Day 6 | Chris Loukes

My work explores themes of impermanence, interconnectedness and the cyclical nature of existence. It reflects and compliments my practice in Soto Zen Buddhism. The video footage focuses on the everyday moment and everyday objects that tend to be ignored in the way we live our busy lives. The editing and addition of animations point to a state of being, wider and deeper than that which is on the immediate surface, and it reflects the way we create patterns and rhythms in our lives.

This refers to the transmission of the essential teaching of Shakyamuni Buddha to the present day. The soundtrack contains a manipulation of the sound of monks at Throssel Hole Buddhist Abbey singing the Ancestral Line scripture, which lists the ancestors through whom this transmission has passed.

Bloodline of the Buddhas – TRT 36:04 mins.

Loukes studied sculpture at Liverpool Art College, 1967-71, and taught art in North Walsham. Inspired by Rothko, he began to paint in 1982 and retired from teaching in 2002 to work at it full-time. I became attached to digital video on the Fine Art MA at NUCA, 2005-07. Recent exhibitions include, “Particles, particles”, Surface Gallery, Nottingham – Japan Media Arts Festival, Tokyo – Cafe Gallery Projects, London – Abstracta Cinema, Rome – Norwich Arts Centre, ”Shorts” and Bangkok Experimental Film Festival.

Chris Loukes – Norfolk UK

8 thoughts on “Day 6 | Chris Loukes

  1. This was a bit strange. There is no real relationship between the sound and picture. I can’t really decide if I think thats a good or bad thing but it is interesting.

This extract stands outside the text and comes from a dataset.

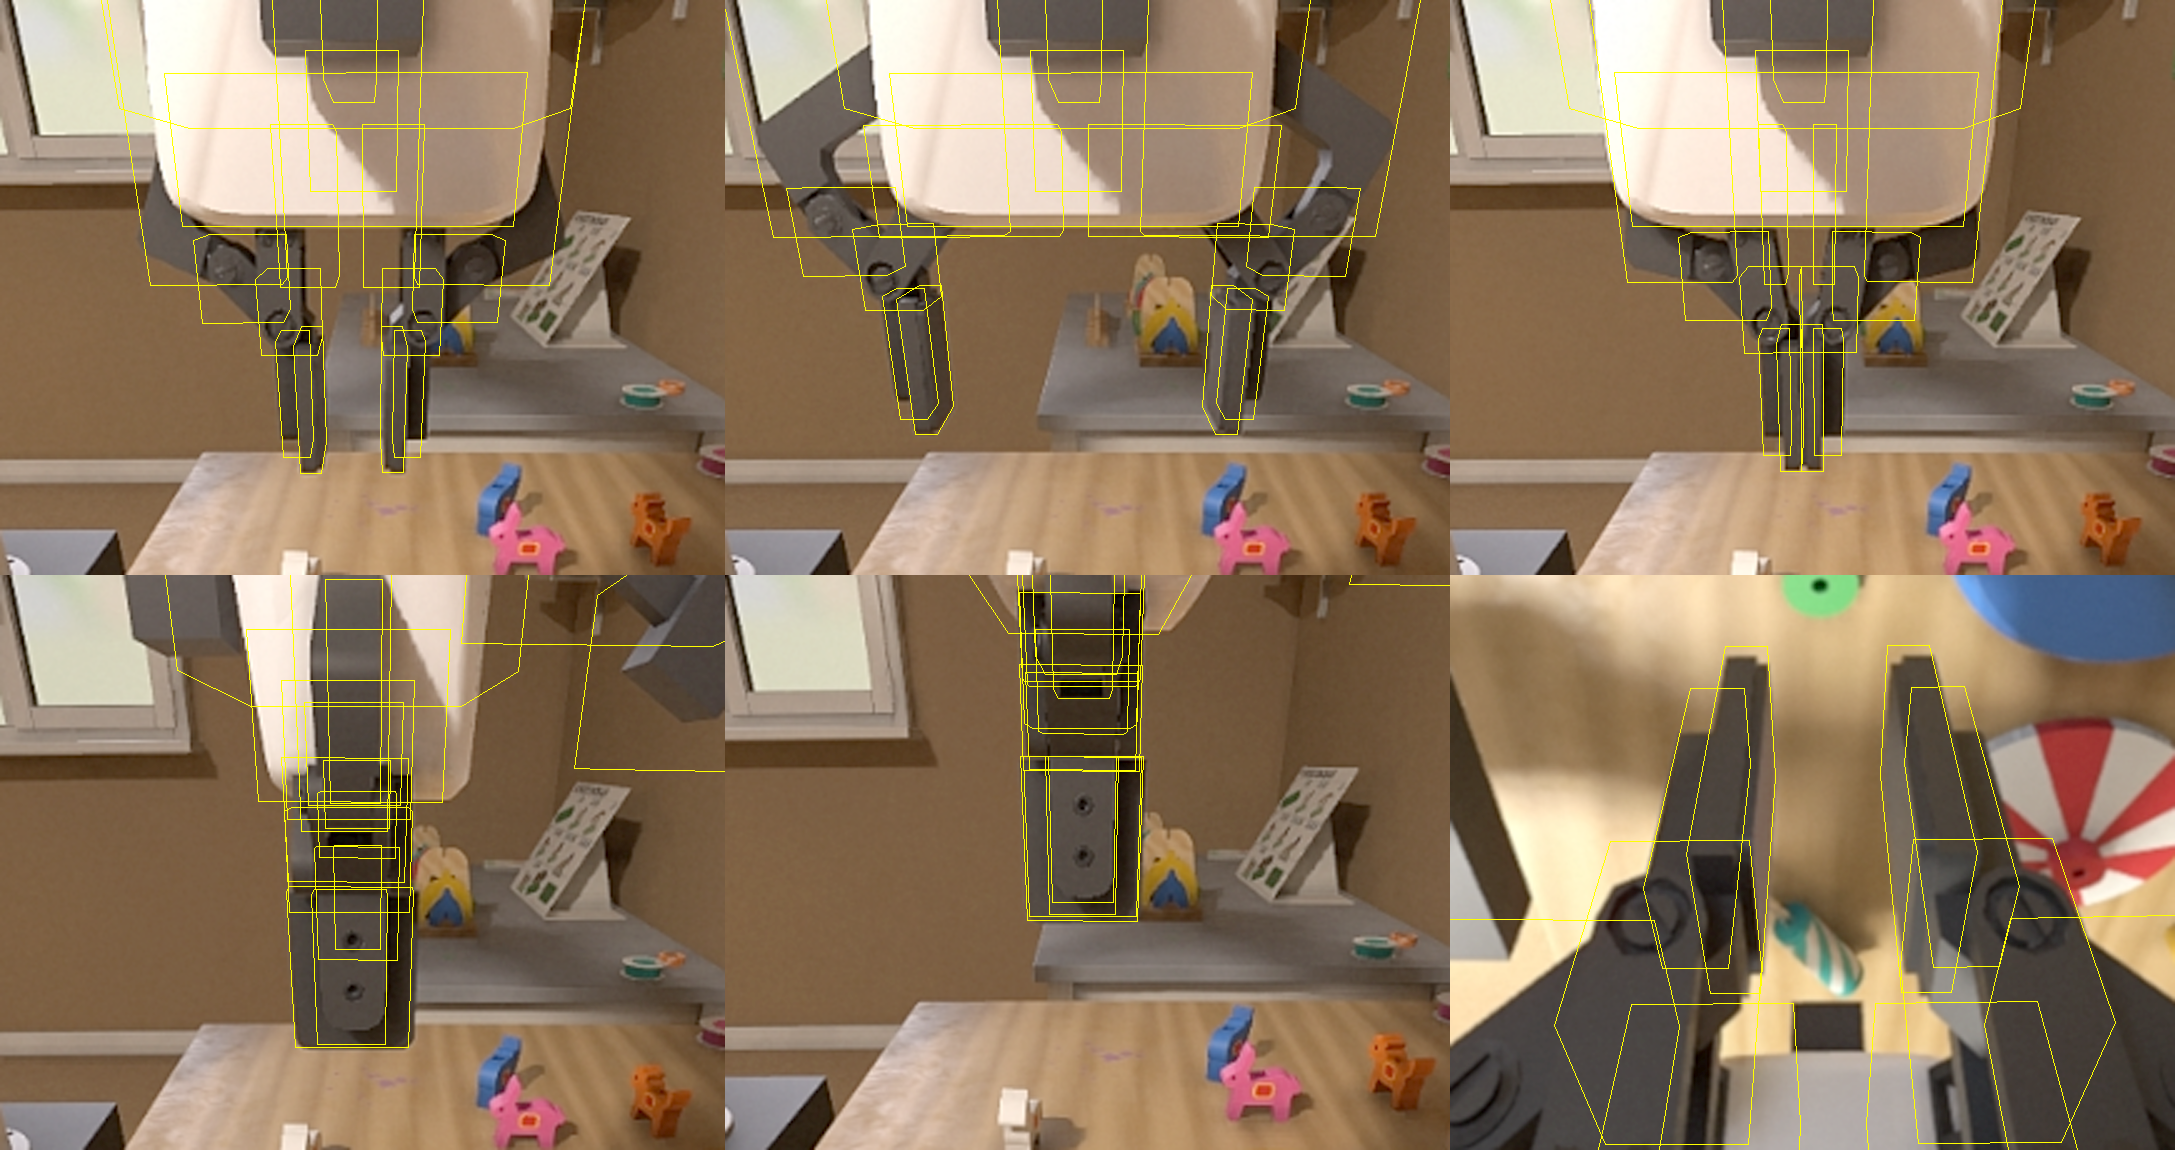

  2. The audio is interesting. I don’t see how the animation connects to everyday objects and/or moments people tend to ignore, but the audio with the colors makes me want to visualize what I’m missing

  3. The sound is distracting and doesn’t seem to go with the visual in my opinion. I didn’t see the point of the film until I read the artist’s statement, and actually found it really boring and pointless, even after I read the statement. It does make me curious how it was made though, and I think would be a lot better with a different music choice that related more to the Zen Buddhism idea.

  4. This video is tight. Granted I didn’t watch all 40 minutes but it creates a cool atmosphere when the sound and video collide. Very epic, and minimilistic which I dig. These haters gotta open their minds , keep doing your thing.

  5. the flowing colors work very well with the flowing water. Curious on how some of the visual techniques were done. Motion was captured by the rhythmic pattern of both the visual and audio.

  6. the lines are reminiscent of sound waves in a way, and the red color is very evocative of anger, though the sound is calming.